Wednesday, January 11, 2012

Business Leader Slaps GOP, Mining Company Over Process Blunders

As Assembly Republicans rush their flawed mining bill to a premature vote, a prominent business executive writes that the hole being dug through an unfair process to produce an open pit mine near Ashland just might swallow the mine's supporters instead.

John Torinus, a SE Wisconsin business leader with a blog, says the state needs mining jobs but not the company and Assembly's one-sided process to grease the skids with fast-tracked legislation and permit approvals.

So, the politics surrounding this mine pivot around two deeply important priorities in Wisconsin: the need to rebuild the state’s damaged job base and its citizens’ reverence for precious lands and waters.
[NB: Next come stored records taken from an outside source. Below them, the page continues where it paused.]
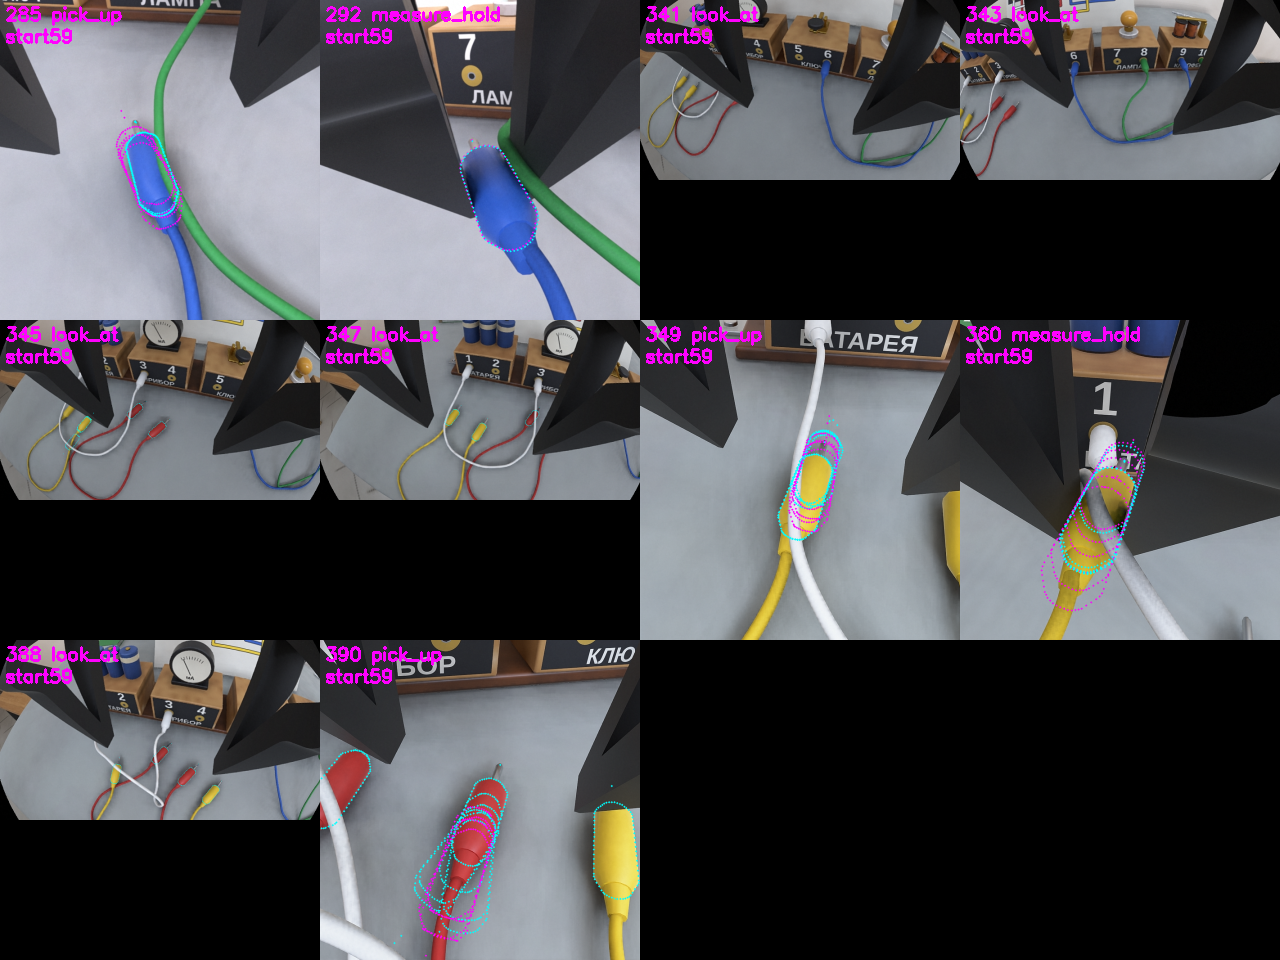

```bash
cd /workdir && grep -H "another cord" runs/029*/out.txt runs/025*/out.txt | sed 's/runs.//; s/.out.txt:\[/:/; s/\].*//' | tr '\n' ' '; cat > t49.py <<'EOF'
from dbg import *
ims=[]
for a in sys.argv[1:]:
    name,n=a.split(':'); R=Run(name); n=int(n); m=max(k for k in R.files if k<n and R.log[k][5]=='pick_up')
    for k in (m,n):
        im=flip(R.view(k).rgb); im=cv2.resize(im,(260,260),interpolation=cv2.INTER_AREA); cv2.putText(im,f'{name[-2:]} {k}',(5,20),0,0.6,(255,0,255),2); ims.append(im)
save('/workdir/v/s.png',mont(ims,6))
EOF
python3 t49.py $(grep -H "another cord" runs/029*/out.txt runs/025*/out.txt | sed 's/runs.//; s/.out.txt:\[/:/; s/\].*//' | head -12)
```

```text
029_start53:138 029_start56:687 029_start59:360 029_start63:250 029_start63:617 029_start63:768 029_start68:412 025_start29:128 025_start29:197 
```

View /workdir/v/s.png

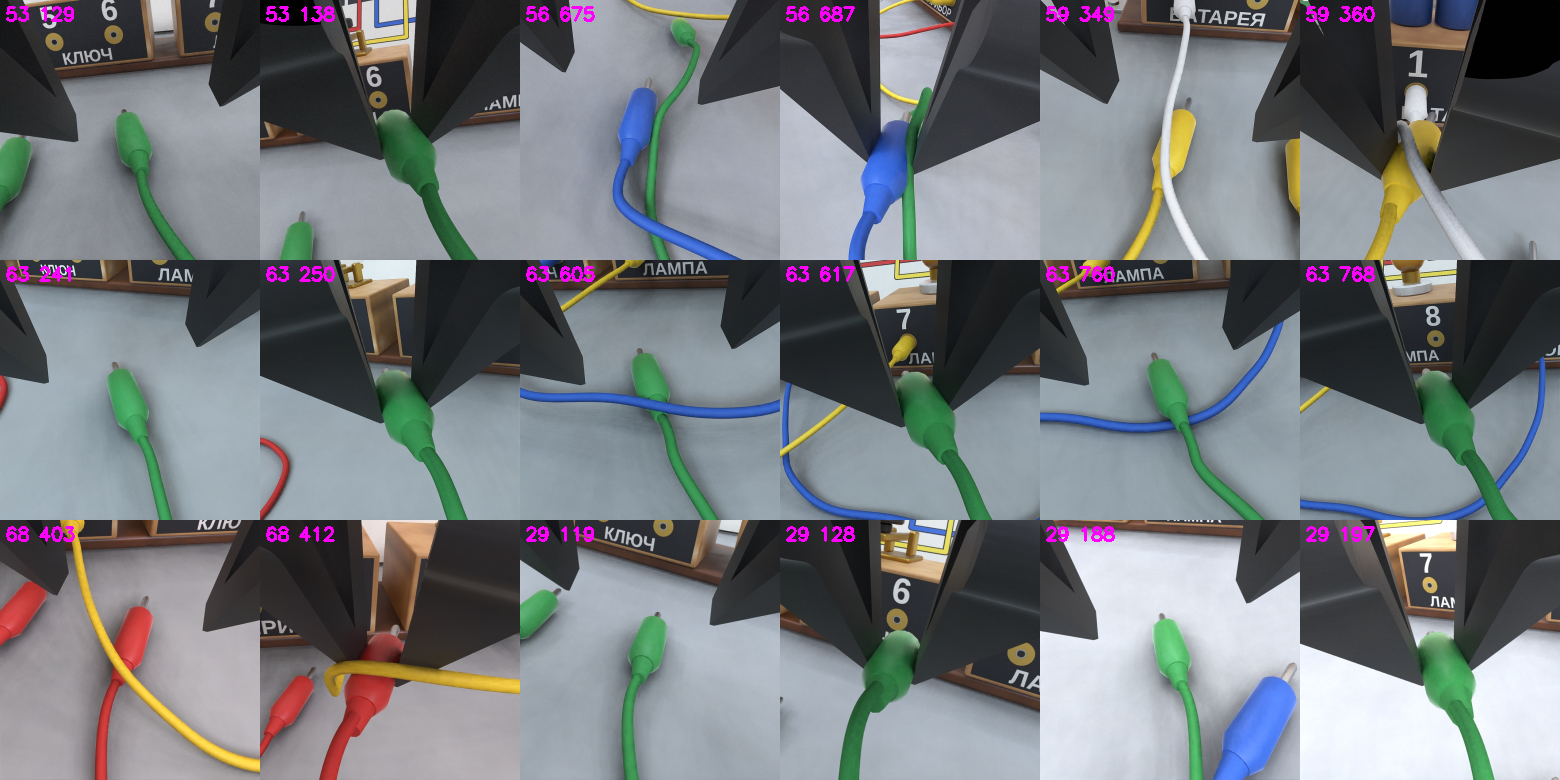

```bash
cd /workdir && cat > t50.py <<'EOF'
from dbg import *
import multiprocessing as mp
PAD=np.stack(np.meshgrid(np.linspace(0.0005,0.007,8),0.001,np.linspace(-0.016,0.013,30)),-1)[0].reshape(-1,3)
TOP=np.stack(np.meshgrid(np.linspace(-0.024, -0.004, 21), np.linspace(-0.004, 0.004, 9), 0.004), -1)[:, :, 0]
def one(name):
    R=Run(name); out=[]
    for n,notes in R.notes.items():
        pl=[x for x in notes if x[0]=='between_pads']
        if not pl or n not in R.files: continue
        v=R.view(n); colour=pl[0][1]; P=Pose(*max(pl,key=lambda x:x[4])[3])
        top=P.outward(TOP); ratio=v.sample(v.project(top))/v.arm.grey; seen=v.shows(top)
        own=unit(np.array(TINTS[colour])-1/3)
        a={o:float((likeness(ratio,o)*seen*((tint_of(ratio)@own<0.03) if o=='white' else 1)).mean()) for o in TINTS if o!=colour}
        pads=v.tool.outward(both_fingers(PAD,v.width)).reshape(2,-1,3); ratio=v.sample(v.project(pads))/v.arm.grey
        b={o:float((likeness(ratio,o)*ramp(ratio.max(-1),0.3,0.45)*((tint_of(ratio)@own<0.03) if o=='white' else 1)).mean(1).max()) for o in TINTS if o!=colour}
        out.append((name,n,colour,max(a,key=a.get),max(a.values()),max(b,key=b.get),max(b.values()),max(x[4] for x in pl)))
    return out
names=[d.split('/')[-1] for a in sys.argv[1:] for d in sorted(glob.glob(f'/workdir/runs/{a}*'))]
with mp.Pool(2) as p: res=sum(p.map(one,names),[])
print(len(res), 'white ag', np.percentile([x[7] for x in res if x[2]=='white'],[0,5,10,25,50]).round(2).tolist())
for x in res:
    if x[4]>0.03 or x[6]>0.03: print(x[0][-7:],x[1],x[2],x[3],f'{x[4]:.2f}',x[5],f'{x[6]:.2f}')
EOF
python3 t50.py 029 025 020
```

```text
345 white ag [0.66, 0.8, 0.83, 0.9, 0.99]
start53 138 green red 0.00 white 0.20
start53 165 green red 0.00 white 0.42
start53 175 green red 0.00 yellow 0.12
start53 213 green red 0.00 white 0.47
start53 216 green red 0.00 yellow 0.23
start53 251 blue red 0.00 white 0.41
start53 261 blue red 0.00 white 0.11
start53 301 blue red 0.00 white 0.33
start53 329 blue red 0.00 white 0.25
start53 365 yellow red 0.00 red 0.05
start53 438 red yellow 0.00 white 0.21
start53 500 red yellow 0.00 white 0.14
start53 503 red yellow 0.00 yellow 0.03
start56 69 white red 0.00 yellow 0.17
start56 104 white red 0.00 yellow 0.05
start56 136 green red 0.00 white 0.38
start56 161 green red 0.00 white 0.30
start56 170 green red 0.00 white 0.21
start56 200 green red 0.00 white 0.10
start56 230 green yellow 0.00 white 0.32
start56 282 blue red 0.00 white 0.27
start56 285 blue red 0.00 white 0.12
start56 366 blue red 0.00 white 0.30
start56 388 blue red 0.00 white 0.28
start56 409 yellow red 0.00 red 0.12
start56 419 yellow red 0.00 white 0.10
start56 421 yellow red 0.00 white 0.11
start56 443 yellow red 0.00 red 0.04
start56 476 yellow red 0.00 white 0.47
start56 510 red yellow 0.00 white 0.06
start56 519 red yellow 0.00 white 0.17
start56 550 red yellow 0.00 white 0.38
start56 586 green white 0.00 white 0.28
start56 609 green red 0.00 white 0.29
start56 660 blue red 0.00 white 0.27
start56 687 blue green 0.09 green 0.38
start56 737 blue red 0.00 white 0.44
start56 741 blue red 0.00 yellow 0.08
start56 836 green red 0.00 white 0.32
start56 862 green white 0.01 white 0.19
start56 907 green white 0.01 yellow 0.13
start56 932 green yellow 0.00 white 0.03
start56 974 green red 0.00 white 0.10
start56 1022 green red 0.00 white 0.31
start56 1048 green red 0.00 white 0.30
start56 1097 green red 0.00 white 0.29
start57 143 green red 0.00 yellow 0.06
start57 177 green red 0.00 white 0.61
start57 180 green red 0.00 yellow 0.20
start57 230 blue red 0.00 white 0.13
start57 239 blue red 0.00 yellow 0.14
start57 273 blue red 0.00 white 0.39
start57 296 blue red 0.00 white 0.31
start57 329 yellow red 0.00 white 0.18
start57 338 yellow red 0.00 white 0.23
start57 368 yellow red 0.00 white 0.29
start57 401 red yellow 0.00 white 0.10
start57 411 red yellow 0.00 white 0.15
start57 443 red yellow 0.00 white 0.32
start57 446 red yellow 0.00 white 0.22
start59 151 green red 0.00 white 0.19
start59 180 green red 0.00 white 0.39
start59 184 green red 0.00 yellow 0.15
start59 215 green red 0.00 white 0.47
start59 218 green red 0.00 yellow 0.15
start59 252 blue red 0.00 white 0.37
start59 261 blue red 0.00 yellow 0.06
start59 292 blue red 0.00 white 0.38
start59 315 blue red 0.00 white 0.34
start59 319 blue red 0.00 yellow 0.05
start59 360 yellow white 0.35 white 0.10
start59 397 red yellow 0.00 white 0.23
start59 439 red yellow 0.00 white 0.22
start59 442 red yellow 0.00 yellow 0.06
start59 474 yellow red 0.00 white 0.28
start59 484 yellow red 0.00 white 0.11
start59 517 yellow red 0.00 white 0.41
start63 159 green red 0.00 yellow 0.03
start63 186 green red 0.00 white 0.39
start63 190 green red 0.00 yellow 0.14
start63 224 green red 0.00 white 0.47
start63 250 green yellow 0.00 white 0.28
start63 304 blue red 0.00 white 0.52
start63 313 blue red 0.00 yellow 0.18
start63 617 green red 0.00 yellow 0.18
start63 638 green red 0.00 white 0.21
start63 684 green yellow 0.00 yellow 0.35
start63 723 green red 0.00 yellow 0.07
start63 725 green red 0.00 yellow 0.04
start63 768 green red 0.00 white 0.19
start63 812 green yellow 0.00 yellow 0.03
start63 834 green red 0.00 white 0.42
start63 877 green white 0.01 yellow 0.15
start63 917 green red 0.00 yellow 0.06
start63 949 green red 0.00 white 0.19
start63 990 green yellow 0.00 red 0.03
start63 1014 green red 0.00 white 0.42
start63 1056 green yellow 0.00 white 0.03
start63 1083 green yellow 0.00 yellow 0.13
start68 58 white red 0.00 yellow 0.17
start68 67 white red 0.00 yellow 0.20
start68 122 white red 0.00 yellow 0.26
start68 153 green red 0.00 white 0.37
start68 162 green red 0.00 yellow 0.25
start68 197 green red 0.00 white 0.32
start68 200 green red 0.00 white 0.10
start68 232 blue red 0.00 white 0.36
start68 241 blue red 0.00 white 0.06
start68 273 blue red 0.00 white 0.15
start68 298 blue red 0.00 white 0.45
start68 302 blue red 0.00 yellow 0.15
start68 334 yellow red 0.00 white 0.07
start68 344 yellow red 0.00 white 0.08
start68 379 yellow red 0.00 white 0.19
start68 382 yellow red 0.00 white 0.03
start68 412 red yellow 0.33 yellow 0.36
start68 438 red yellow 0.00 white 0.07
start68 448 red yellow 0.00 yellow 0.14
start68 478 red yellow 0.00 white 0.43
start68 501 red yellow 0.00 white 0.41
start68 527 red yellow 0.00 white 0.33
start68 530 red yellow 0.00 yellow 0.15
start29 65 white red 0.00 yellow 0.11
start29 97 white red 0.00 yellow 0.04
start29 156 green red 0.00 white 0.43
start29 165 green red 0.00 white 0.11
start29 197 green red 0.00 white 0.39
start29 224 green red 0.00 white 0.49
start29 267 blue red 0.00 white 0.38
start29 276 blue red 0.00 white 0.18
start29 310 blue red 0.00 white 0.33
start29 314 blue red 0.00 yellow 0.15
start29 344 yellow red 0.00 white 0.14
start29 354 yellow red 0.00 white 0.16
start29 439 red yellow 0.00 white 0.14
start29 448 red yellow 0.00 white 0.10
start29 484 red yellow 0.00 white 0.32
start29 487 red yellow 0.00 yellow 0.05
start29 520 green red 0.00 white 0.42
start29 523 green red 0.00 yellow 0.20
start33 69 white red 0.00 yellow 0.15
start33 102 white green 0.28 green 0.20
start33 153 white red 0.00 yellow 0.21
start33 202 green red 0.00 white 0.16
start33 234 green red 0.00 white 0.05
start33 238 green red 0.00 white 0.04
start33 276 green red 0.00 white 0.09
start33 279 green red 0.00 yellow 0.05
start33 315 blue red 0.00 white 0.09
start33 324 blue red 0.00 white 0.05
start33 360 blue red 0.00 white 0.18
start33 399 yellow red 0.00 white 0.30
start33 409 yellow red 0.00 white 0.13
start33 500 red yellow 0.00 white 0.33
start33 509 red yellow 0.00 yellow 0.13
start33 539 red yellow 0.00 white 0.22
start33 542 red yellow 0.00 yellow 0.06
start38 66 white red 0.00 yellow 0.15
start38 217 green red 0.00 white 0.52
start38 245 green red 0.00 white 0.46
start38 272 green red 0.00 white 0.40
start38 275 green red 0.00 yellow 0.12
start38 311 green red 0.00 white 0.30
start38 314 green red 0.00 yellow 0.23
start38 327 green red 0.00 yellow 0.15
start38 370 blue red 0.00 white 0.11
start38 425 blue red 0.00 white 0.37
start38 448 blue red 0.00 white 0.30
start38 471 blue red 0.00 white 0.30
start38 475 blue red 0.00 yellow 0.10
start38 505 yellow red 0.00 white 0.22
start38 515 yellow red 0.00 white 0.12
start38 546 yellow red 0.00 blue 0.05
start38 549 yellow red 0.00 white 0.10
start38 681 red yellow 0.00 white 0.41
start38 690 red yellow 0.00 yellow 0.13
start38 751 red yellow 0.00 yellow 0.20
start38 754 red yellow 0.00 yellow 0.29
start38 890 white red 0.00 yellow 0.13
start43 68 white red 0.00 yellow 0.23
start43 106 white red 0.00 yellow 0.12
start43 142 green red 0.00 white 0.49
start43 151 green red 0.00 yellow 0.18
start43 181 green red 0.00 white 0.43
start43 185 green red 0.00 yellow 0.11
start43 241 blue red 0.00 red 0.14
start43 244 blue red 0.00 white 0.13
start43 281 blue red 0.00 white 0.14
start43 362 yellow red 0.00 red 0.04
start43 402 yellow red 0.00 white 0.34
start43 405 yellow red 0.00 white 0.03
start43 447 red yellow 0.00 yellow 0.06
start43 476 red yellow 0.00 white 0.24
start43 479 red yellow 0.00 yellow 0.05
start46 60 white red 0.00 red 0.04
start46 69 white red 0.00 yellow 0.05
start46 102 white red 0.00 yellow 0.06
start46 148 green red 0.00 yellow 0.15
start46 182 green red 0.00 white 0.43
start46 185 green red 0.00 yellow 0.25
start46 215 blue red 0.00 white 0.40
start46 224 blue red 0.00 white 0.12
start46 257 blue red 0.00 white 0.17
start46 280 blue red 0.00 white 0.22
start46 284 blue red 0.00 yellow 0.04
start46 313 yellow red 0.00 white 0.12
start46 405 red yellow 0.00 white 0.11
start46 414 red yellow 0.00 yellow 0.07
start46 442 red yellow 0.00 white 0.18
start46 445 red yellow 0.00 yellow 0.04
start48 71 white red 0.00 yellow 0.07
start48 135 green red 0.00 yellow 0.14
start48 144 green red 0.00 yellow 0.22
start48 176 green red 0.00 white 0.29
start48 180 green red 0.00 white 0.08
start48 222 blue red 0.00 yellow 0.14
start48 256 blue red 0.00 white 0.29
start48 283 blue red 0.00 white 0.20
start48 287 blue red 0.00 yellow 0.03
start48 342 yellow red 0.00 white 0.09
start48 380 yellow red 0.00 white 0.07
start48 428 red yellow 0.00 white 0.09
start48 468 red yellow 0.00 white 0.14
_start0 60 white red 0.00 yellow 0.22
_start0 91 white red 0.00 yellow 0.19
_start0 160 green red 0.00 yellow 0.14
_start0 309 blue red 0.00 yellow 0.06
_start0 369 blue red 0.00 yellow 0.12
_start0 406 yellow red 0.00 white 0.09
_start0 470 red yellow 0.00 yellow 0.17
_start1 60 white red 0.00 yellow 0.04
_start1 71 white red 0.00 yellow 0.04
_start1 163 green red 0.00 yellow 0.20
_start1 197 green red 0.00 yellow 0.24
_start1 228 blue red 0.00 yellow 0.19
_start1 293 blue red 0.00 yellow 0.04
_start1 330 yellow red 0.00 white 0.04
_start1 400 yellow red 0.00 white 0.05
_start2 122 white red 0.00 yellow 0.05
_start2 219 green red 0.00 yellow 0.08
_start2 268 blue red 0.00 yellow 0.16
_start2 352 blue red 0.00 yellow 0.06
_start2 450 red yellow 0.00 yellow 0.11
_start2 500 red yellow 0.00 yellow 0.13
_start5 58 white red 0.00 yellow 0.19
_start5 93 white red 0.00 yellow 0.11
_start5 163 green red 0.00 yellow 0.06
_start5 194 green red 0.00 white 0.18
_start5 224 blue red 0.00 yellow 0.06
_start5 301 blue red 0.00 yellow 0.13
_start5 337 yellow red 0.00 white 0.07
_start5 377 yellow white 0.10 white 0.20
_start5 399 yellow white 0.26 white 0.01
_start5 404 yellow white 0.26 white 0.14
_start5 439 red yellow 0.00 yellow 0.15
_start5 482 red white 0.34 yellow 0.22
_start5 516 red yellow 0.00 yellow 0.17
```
Given the passion and complexity surrounding the proposed mine in the Penokee Range, an orderly and transparent political process should be paramount if consensus is to be reached.

The process so far has been anything but orderly and transparent.
Not surprisingly then, the bill lacks anything resembling consensus...

• The bill was put together behind closed doors by Republican assemblymen, some anonymous, with input from Gogebic and WMC. Democrats, Bad River native Americans and environmentalists had no voice in the draft. That one-sided process led to their outright opposition to the bill as proposed.

• A pre-draft hearing was held in Hurley, where signs around town read:
“Mining – Our History
Mining – Our Culture
Mining – Our Future”

A single post-introduction hearing was held in West Allis, a process blunder that infuriated locals on both sides of the mining issue in Iron and Ashland Counties. Pressure from two northern Democrats in the minority, who called their own hearing, prompted the Republicans to hurriedly call a much-needed second committee hearing in Hurley.

• Republicans, who, for now, control both houses of the legislature and governorship, plan to push the bill quickly to passage prior to almost-certain recall elections this spring.
That fast-track process may prove to be shortsighted. Building a mine is an elongated, multi-year project, and it is entirely possible that the GOP will not be in control of both houses and/or the governor’s chair come this fall. GTAC could run into many hurdles down the road raised by today’s opponents who have been shunted out of the process.

4 comments:

Anonymous said...

Good for Torinus. His commentary is "bang on," as the Brits say. I hope Fitzwalker crowd listens, but I doubt that will happen -- they are on a self-righteous binge that shows no signs of abating.

Anonymous said...

I wonder how Dale Schultz is going to vote?

Anonymous said...

Bob Jauch is put in an awkward position.

David E Martin said...

Torinus is right. The GOPers unethical rush to permit this mine will poison the public mind against it and the GOPers who support it as much as the mine will poison the local water supply.